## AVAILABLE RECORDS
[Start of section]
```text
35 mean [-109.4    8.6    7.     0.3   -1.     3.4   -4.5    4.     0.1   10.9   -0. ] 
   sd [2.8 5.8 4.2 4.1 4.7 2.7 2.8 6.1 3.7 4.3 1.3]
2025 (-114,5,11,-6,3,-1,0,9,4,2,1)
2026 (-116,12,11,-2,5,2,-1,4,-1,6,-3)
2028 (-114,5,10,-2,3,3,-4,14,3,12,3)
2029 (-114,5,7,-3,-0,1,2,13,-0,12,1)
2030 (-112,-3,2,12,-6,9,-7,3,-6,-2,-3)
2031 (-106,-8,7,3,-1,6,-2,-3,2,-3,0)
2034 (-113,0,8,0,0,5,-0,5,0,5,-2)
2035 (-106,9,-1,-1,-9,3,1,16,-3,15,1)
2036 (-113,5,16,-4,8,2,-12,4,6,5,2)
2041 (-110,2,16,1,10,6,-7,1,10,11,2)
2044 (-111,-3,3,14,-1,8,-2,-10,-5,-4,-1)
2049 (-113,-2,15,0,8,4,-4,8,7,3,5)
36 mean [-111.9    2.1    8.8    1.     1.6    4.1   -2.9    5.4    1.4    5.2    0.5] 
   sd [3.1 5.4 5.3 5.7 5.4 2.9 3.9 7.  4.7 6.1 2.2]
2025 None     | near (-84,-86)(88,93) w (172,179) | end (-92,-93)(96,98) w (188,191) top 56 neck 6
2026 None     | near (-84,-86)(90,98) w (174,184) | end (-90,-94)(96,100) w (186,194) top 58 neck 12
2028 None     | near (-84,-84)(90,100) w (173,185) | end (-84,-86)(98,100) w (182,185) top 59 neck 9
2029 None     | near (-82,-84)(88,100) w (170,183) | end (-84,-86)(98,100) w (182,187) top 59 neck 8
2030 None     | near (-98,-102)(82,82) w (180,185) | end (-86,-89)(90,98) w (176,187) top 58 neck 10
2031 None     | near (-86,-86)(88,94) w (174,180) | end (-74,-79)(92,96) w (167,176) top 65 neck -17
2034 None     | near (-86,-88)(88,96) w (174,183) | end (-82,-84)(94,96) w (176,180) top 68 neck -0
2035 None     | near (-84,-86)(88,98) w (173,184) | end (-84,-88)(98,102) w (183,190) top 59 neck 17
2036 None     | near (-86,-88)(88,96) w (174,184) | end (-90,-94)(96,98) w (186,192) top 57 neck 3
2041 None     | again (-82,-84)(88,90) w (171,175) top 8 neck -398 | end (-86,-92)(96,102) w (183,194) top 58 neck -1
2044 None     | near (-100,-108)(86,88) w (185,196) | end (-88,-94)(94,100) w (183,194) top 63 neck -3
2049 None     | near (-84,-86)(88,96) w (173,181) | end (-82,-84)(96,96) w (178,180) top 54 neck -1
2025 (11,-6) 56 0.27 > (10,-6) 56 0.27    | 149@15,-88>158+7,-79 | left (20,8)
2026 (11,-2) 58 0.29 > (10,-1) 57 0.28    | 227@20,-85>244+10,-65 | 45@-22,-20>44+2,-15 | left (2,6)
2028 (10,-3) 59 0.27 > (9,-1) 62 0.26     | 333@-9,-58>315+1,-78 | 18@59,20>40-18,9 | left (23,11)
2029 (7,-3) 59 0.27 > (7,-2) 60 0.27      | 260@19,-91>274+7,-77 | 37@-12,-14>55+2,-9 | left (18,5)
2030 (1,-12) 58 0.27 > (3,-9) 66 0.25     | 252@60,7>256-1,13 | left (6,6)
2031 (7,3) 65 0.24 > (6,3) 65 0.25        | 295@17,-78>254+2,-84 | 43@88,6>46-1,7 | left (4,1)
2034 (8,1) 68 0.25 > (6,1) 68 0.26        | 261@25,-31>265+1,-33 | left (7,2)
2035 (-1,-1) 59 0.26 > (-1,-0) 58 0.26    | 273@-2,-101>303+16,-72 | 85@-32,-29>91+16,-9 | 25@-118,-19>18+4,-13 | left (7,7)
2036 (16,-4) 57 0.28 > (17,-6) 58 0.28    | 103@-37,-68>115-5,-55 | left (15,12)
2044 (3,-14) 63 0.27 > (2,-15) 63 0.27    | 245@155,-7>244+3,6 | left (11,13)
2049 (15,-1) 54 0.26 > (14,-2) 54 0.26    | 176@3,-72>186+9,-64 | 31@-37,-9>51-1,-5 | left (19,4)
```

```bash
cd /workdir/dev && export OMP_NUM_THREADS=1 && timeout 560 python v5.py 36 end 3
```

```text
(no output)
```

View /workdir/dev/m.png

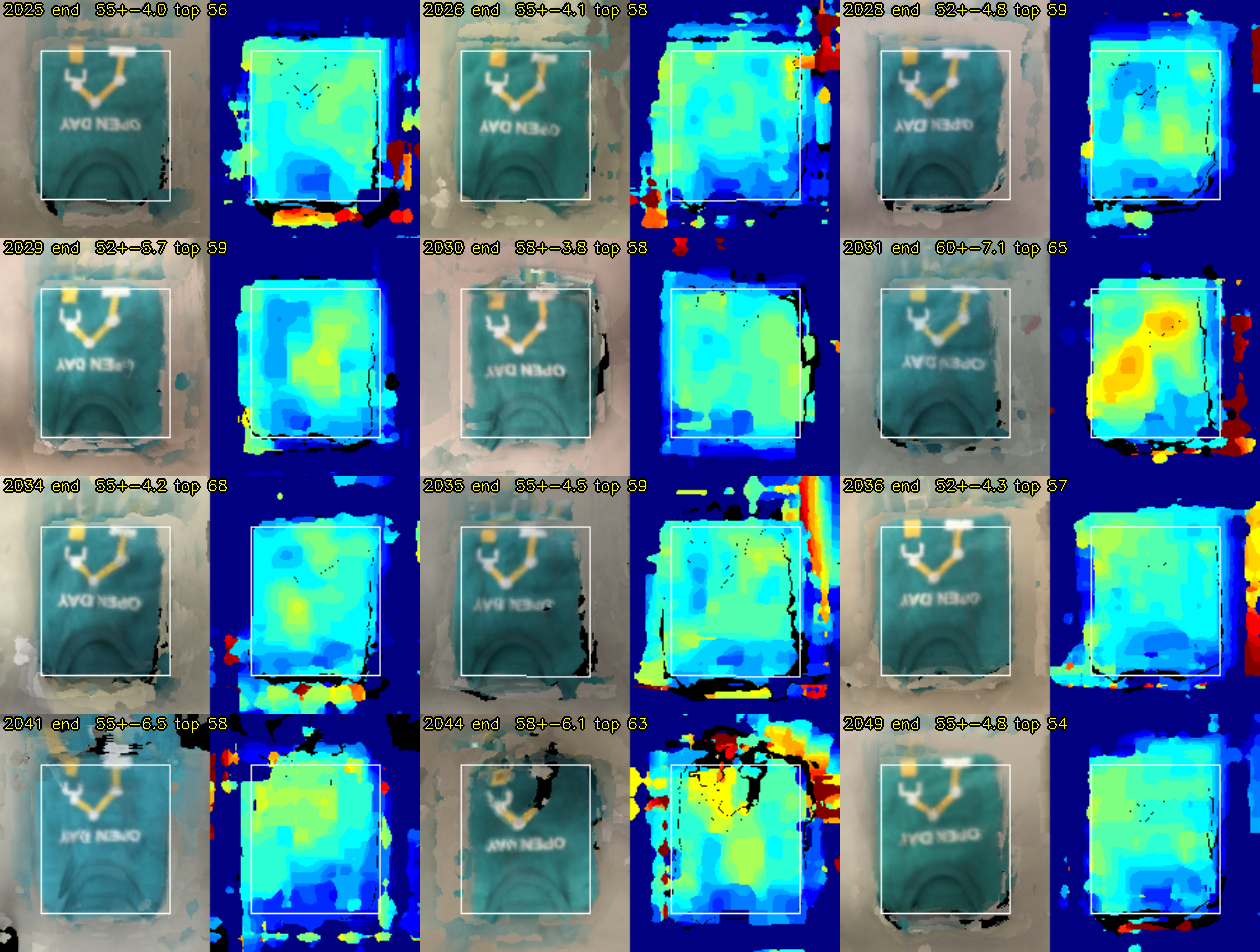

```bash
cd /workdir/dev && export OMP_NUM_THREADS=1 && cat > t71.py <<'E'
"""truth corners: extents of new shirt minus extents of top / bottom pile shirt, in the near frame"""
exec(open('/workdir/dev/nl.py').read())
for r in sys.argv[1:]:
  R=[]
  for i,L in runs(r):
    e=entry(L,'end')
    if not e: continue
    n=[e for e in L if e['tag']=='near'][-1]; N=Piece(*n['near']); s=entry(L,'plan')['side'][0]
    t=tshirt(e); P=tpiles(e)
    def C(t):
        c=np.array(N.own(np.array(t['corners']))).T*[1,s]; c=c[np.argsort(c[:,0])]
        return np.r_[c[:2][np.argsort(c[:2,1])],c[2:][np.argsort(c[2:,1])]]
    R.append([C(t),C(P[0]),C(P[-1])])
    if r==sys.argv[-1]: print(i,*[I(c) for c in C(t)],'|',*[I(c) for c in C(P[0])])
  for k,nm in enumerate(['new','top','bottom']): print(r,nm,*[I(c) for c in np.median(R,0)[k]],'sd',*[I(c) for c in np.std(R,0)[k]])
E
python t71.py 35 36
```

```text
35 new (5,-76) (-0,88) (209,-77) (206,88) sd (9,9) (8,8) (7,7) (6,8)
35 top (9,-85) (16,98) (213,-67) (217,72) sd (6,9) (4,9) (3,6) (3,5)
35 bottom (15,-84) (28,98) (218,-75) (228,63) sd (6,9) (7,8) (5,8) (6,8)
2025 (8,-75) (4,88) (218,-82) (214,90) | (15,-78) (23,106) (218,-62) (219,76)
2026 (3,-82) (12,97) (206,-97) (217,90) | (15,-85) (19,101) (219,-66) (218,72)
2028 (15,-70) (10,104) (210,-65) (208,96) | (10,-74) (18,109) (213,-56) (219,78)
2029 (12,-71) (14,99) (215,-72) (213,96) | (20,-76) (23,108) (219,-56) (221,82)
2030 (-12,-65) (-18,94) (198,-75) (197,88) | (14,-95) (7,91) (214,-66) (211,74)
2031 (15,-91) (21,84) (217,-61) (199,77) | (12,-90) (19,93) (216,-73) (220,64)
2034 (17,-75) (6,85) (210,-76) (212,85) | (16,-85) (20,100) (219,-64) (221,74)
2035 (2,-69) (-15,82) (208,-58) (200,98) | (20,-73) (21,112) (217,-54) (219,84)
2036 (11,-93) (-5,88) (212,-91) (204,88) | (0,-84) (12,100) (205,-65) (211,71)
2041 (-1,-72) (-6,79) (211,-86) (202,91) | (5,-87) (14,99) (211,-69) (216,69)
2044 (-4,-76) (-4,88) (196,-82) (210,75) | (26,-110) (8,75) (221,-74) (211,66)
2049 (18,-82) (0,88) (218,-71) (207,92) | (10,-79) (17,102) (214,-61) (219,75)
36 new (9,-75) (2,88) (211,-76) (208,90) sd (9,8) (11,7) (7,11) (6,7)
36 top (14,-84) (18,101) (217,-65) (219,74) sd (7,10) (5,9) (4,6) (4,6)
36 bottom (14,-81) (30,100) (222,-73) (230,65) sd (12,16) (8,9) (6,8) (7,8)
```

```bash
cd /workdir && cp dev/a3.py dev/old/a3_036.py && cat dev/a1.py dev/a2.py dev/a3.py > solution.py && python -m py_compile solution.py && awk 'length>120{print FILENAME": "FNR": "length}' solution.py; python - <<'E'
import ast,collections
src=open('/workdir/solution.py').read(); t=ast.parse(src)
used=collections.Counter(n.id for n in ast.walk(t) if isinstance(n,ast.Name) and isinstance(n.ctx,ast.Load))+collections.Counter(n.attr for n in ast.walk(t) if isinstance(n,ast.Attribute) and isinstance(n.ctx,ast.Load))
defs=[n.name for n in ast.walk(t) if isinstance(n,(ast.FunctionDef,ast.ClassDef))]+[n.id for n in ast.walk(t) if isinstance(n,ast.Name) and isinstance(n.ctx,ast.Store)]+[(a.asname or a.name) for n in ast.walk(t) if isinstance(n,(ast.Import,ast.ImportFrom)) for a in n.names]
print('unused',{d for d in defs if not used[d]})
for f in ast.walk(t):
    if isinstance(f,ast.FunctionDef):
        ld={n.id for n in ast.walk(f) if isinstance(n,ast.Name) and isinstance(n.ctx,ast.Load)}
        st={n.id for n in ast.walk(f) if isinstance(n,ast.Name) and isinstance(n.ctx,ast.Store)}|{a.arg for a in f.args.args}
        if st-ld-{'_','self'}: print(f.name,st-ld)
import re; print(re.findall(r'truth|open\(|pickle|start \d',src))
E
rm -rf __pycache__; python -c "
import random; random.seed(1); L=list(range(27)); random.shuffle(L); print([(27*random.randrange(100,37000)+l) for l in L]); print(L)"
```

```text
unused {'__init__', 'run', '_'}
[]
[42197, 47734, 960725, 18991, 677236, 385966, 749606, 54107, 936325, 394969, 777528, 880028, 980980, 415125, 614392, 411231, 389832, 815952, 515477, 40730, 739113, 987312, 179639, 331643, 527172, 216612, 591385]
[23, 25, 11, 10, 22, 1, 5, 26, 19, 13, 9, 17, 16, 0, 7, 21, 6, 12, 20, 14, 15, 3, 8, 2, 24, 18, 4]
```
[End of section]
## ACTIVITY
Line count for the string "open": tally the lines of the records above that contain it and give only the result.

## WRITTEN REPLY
3